Feature Of The Month


The “New” Frank Wesson Number 1

By Charlie Shaeff

Wesson Action 

When most shooters hear the name, “Wesson” they almost automatically think “handgun,” and add “Smith &” or “Dan” to the name. If you say “No, I mean ‘Wesson RIFLES,’” they smugly say, “No, Smith & Wesson didn’t really build those rifles, they just put their names on some imports to expand their market share.” However, during the exciting last quarter of the 19th century, many rifles for the newly emerging metallic cartridge technology were built and tried. Only the most enthusiastic rifle shooters and collectors are likely to recognize the name of one of that time’s makers, Frank Wesson, and even they are likely to draw a mental image of a strange little tip-up rifle that was best known for its odd proprietary cartridges and unusual double trigger guards (one of which actually operated the top latch.) Only the die-hard collectors of obscure facts remember that the Grant , deHaas and Roberts books mention a fairly rare but very interesting rifle known as the Frank Wesson #1. Although it was made in very limited numbers, this same basic action unit was assembled into “Creedmoor” or long-range models as well as midrange models and there are several variations that have been discovered.

The development of the Frank Wesson rifles is mostly lost to history, but it seems fairly likely that Wesson was strongly influenced by the contemporary rifles made by UK builders such as Henry and Fraser. There has even been some speculation that there may have even been a bit of a patent infringement question which may partially account for the low number of these rifles that were built. Regardless of any of the factors above, it is difficult for most of us to even get a clear mental image of the Wesson, but that condition is about to change. Steve Earle of Plympton, Massachusetts is now in production of a modern revival of the Wesson #1 action.

The design of this action may be described as side hammer and lever operated with a truly vertical dropping block. The hammer is powered through a rebounding back action lock reminiscent of a percussion action. The lever is unusual compared to those found on most contemporary American-made actions in that there is a separate trigger guard and lever, and that the lever swings away from and locks to the trigger guard. Those familiar with the modern Ruger #1 will recognize the design concept, but instead of the lever release tab found on the Ruger, there is a rather large, checkered button that is pushed in to disengage the latch of the Wesson. The combination of dropping block and tall side walls make this an extremely strong action, yet with the back action lock, it is surprisingly compact. This action should be suitable for building a rifle for virtually any centerfire rimmed cartridge ever made to be fired from the shoulder.

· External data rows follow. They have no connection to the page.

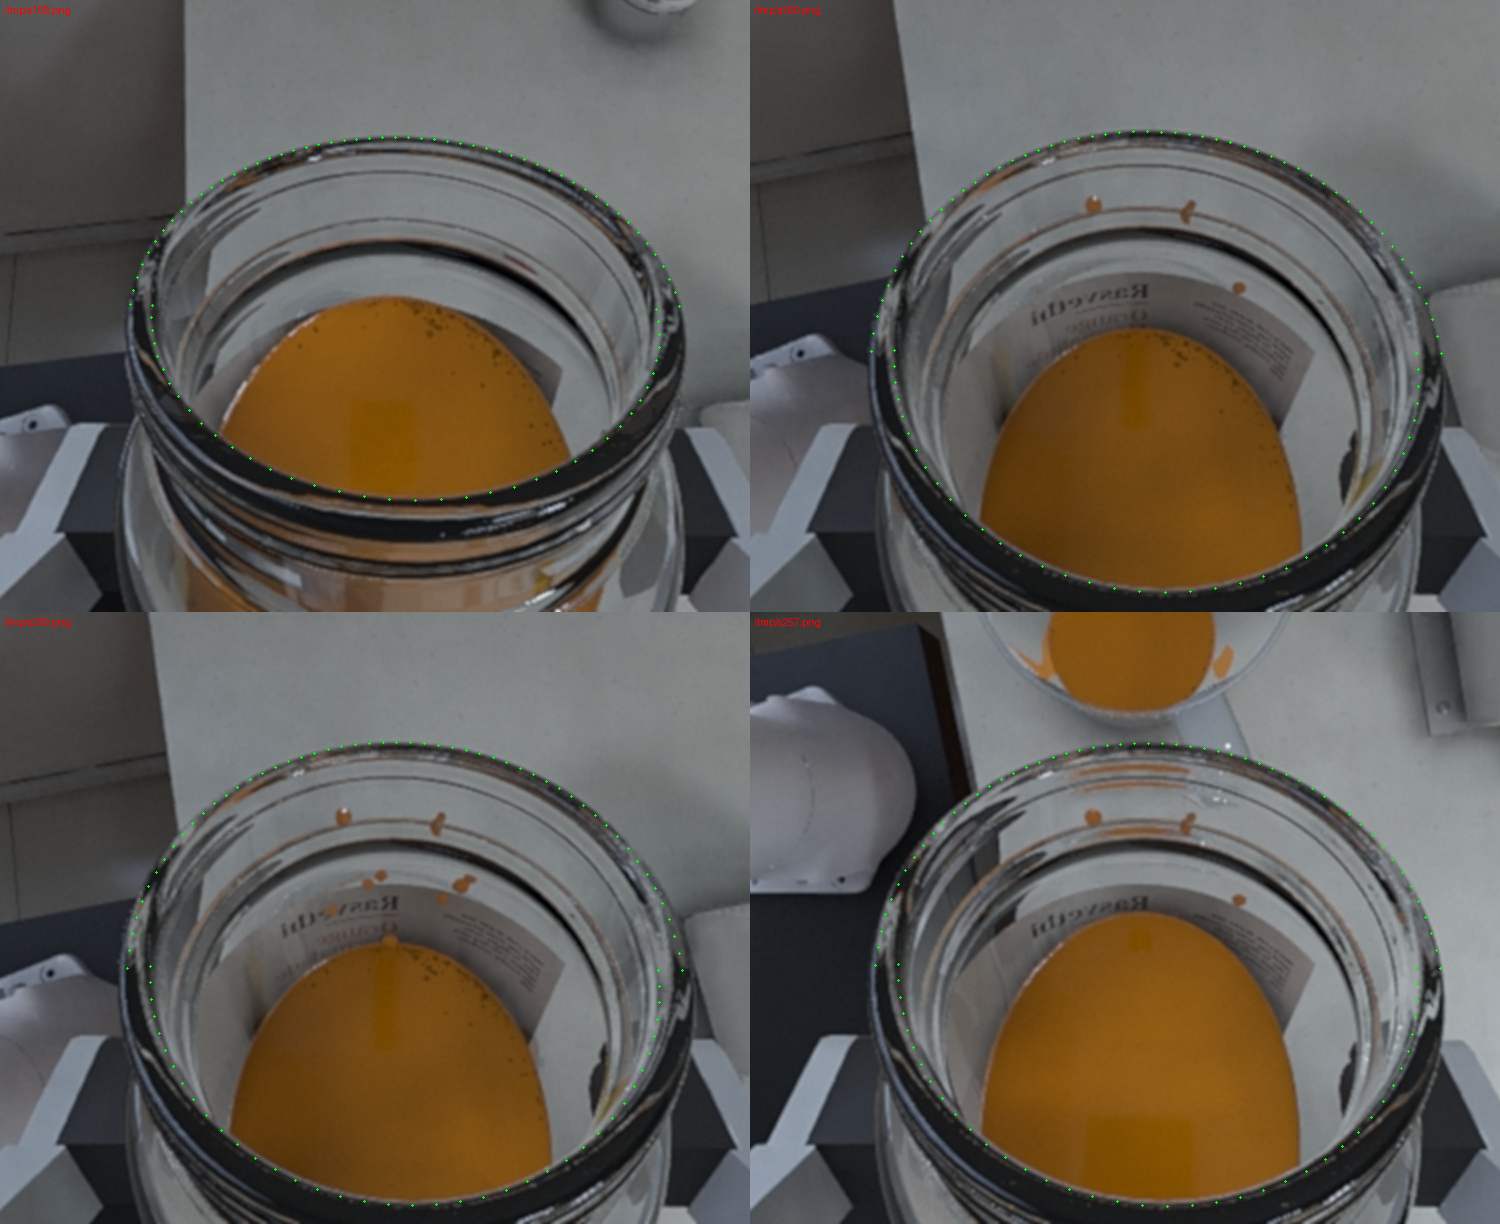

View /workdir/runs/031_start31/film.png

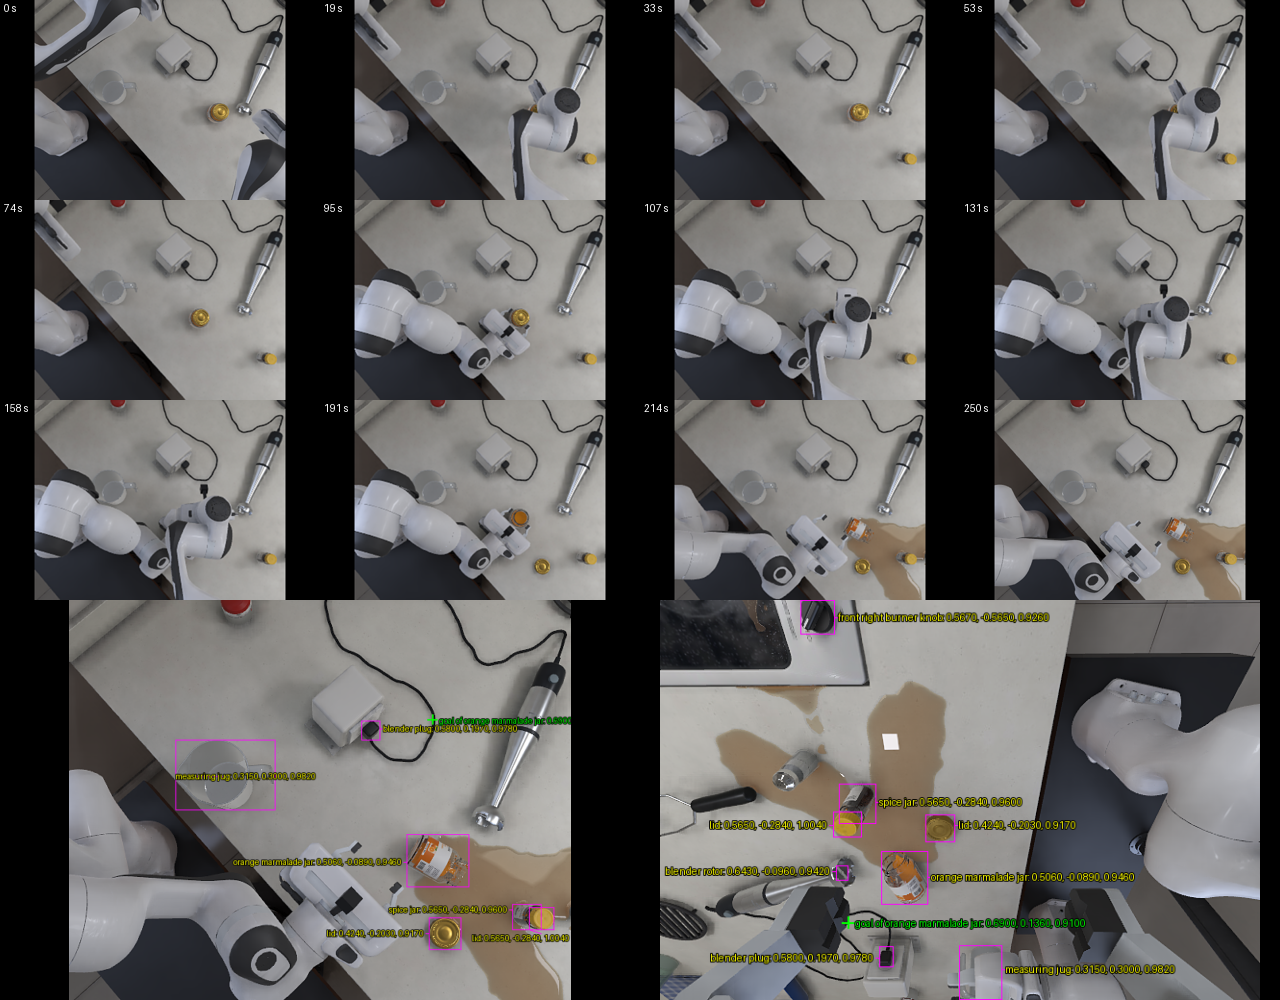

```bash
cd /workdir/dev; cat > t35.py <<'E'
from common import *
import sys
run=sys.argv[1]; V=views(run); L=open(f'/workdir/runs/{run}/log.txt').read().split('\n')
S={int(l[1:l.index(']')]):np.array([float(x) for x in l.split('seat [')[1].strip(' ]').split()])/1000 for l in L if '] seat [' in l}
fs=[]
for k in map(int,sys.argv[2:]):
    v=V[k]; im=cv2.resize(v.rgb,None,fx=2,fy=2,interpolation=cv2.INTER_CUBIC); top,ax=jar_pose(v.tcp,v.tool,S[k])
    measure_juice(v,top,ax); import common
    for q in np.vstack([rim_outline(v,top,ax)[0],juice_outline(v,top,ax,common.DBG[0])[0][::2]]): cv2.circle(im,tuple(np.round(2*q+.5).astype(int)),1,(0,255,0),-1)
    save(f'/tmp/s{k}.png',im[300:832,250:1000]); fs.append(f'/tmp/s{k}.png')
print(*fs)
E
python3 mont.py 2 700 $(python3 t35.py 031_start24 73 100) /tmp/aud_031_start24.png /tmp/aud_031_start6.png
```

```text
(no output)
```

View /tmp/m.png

Earle began with a single example of the original Wesson #1 rifle and as many pictures as he could find of other examples and “reverse engineered” the rifle design. All parts of the rifle were committed to digital programming and several test copies of each part were made using 8620, S-7, A-2, A-10 and O-1 steels as appropriate. Then, over the course of more than two years, these parts were fitted together, dimensions were revised for better fit, and the total receiver with all of its parts was assembled. The receiver shell itself is machined from a solid block of 8620 steel. Ultimately, it was determined that the breech block opening should be EDM wire cut to insure both proper size and tolerances and even more importantly a stress-free set of edges and corners unavailable with a broach cut opening. While the EDM work is “jobbed out,” the remainder of the parts are all crafted on CNC machinery in-house by Earle himself.

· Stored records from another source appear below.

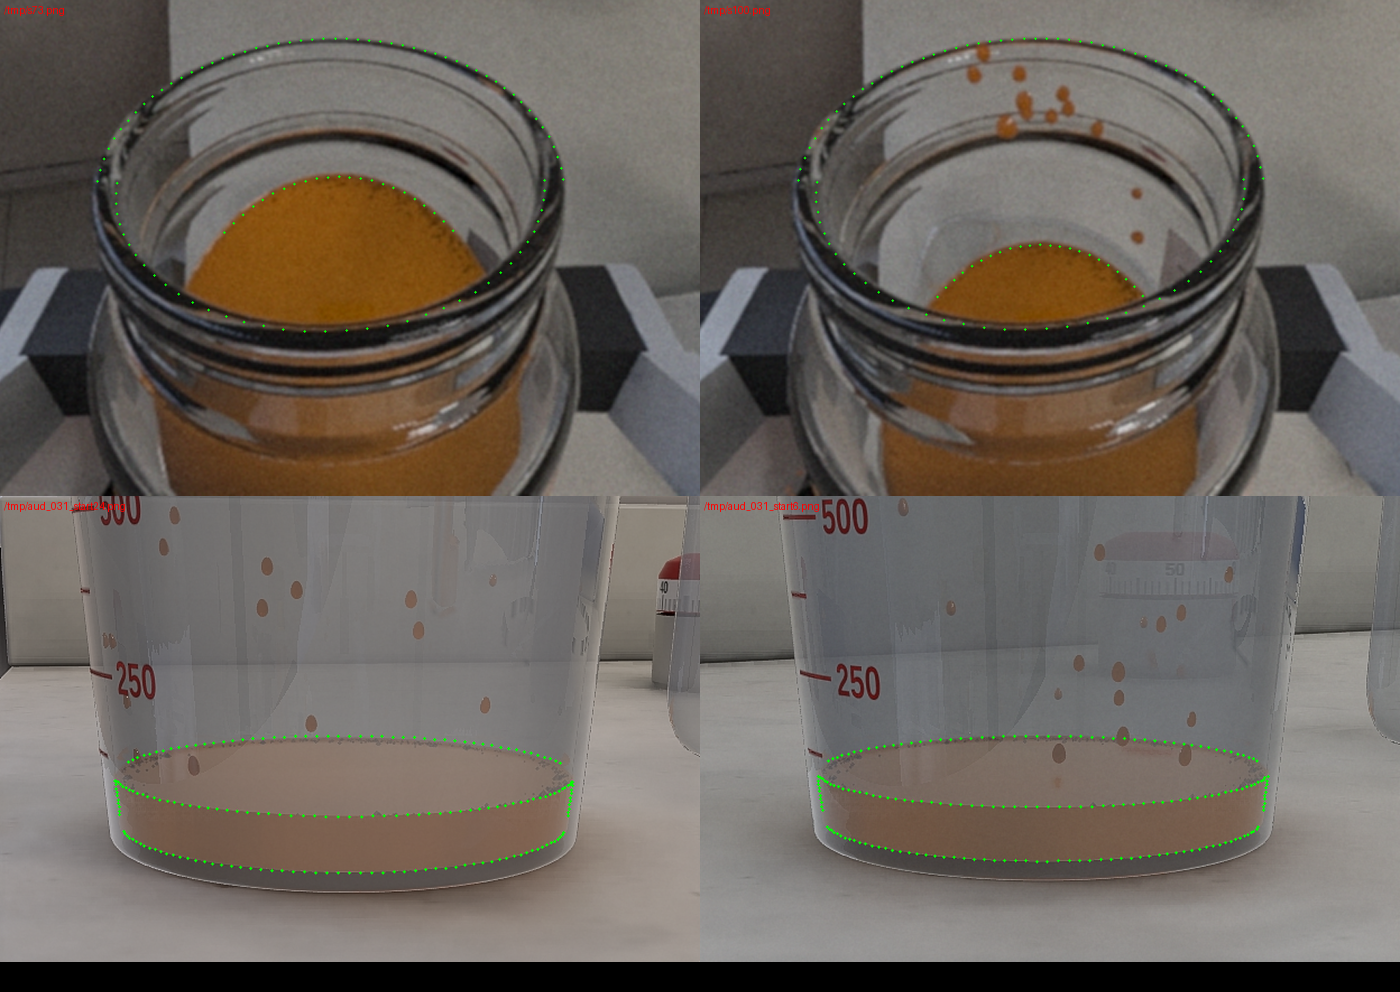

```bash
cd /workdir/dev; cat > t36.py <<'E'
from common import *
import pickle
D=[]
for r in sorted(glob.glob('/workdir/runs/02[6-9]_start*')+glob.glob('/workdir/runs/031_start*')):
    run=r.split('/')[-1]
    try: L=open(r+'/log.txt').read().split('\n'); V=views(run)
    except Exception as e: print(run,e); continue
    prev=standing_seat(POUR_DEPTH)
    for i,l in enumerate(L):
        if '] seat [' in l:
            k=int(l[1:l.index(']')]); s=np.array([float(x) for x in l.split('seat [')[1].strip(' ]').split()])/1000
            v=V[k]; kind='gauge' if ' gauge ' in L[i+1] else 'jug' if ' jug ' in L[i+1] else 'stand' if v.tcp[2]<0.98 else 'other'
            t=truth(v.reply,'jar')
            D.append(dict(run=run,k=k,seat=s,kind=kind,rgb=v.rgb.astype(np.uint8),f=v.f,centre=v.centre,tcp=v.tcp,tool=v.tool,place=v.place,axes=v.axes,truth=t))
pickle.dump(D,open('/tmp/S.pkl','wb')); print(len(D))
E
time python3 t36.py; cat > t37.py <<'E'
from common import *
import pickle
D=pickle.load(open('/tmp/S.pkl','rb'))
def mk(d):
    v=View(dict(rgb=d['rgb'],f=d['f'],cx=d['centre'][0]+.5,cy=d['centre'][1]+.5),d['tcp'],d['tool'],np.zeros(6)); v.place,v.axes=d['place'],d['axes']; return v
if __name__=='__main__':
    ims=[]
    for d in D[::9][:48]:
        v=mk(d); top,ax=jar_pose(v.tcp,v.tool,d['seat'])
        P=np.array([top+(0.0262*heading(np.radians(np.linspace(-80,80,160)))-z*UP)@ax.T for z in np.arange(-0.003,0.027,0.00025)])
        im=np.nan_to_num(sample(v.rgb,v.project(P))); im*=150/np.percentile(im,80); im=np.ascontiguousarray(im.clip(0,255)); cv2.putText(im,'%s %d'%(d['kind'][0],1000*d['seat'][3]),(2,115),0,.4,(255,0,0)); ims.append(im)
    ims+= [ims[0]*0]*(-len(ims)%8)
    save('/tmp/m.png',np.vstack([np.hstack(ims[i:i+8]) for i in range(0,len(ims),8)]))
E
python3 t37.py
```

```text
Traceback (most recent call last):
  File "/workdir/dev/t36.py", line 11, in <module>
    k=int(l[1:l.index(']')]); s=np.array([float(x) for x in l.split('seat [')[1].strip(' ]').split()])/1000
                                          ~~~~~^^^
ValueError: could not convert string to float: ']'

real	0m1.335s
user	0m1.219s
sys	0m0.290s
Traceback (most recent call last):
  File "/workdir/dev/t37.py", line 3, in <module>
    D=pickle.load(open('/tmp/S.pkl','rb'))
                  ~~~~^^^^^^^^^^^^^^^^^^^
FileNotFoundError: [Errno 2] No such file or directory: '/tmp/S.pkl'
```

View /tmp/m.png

Due to the paucity of original examples of the #1 and to the rather wide disparity of their appearance, it was necessary for Steve to make some choices in his reverse engineering process. He noticed, for instance, that the space between the front of the trigger guard and the lever was quite variable as was the shape of the trigger guard itself. Steve made the decision to use what he considered the most symmetrical and esthetically pleasing shapes within the range he saw and standardize on that one form. As previously mentioned, he rounded the corners of the breech block enough to allow the elimination of sharp, stress-inducing corners in the breech block opening. The geometry of the trigger and sear arrangement was found to be nearly perfect, but there were slight changes made to the actual parts in order to facilitate machining. Finally, all screws and pins have been sized and threaded to modern standard specifications, eliminating the need for long-obsolete and difficult to obtain taps and dies. They are all made of 1045 medium carbon steel. Two major changes in the design, although not externally visible readily to the unaided eye, are a Mann-Neidner firing pin to eliminate the possibility of a blow out, and an enlarged loading groove which makes it possible for this action to be chambered to cartridges up through 50-140.

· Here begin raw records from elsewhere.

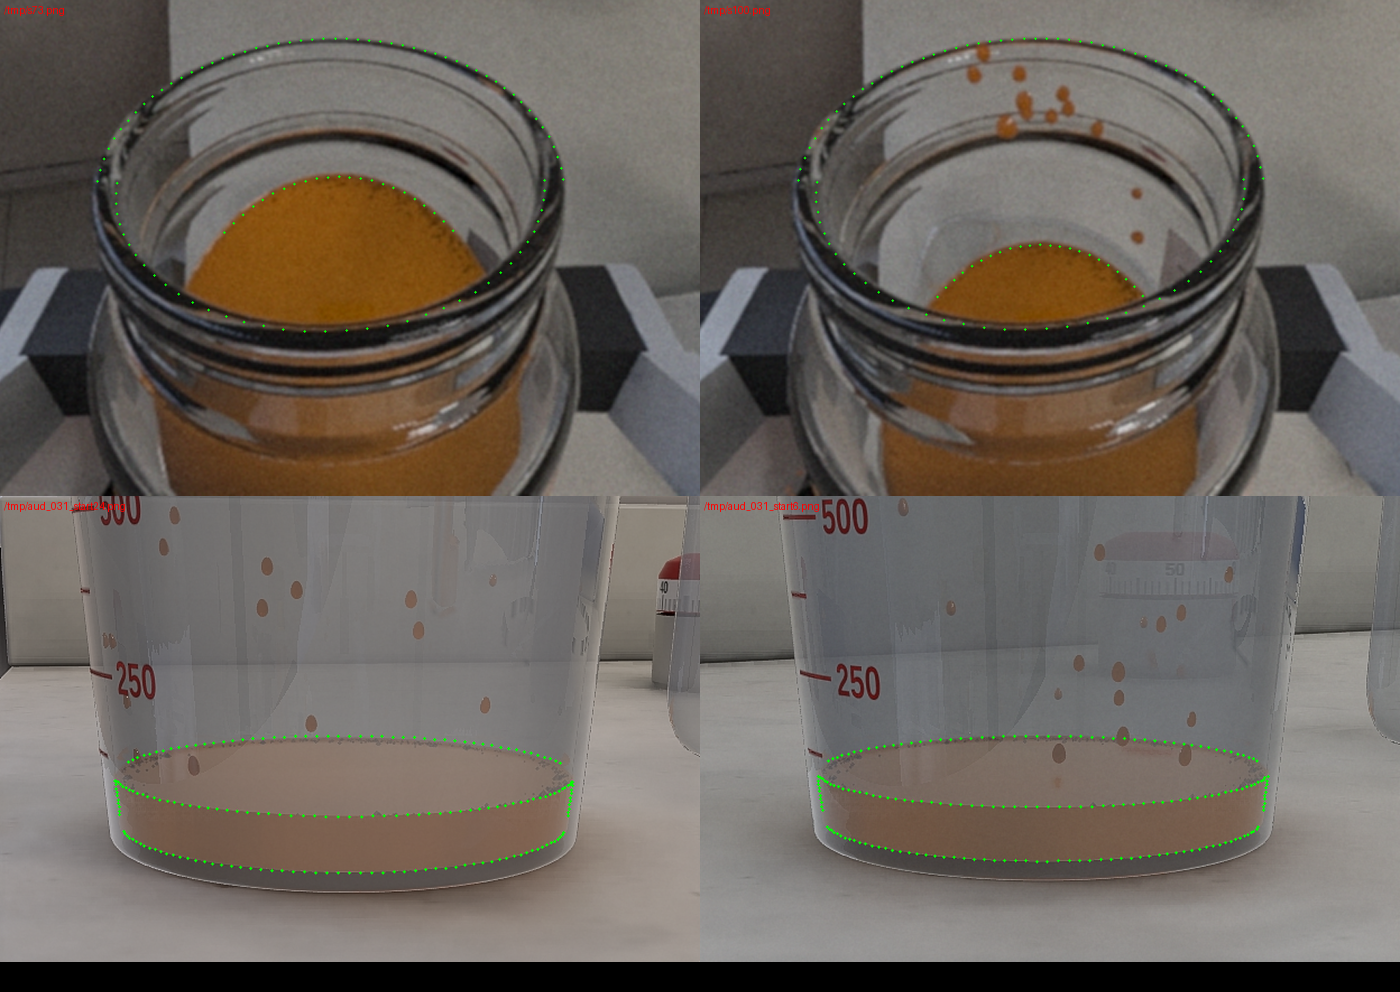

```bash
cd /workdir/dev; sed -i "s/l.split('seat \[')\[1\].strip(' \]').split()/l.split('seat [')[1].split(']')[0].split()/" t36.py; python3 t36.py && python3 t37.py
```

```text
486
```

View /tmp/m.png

It should be stated here that Earle intends to provide actions only, not complete rifles. There is at least one stock pattern that will be available from Dave Crossno as a side benefit of the Single Shot Classic project, and I have been told by gunsmiths much more knowledgeable than myself that the mounting and finishing of a barrel will be a very straightforward job for anyone accustomed to doing barrel work. When I spoke with Steve recently he was working on his first “production run” of 30 actions, mostly to fill existing orders. He has 30 of the receiver shells completed from the first run and at last report was completing a batch of lower tangs. His strategy is to produce a batch of each part, then assemble complete actions until he runs out of some part, make a batch of that one item and continue. Since everything has been standardized and committed to CNC programming, it is fairly straightforward for him to just start up the appropriate machine and make a run of any needed part. While this will probably never be a truly mass-produced action, it will be a simple matter for each batch of parts to be enlarged as demand requires so that production can be expanded as popularity rises.

While the original 19th century actions were primarily intended for the various long range and Creedmoor-type events, the original action has actually been used at least once to build a bench rest rifle, and its compact size and graceful shape make it a fine candidate for a “short range” or schuetzen rifle as well. The tangs have a gentle pistol-grip sweep, and the unusual lever with locking button makes it possible to adapt a variety of stock designs to this action. The trigger, due to its highly developed internal geometry, and its adjustable to a pull weight will be usable in virtually any shooting discipline. Earle informed me that the original will hold safely down to a weight of between one and two pounds and that the newly made triggers are just as good or better. Suffice it to say, anyone should find the trigger usable for any reasonable application of this action.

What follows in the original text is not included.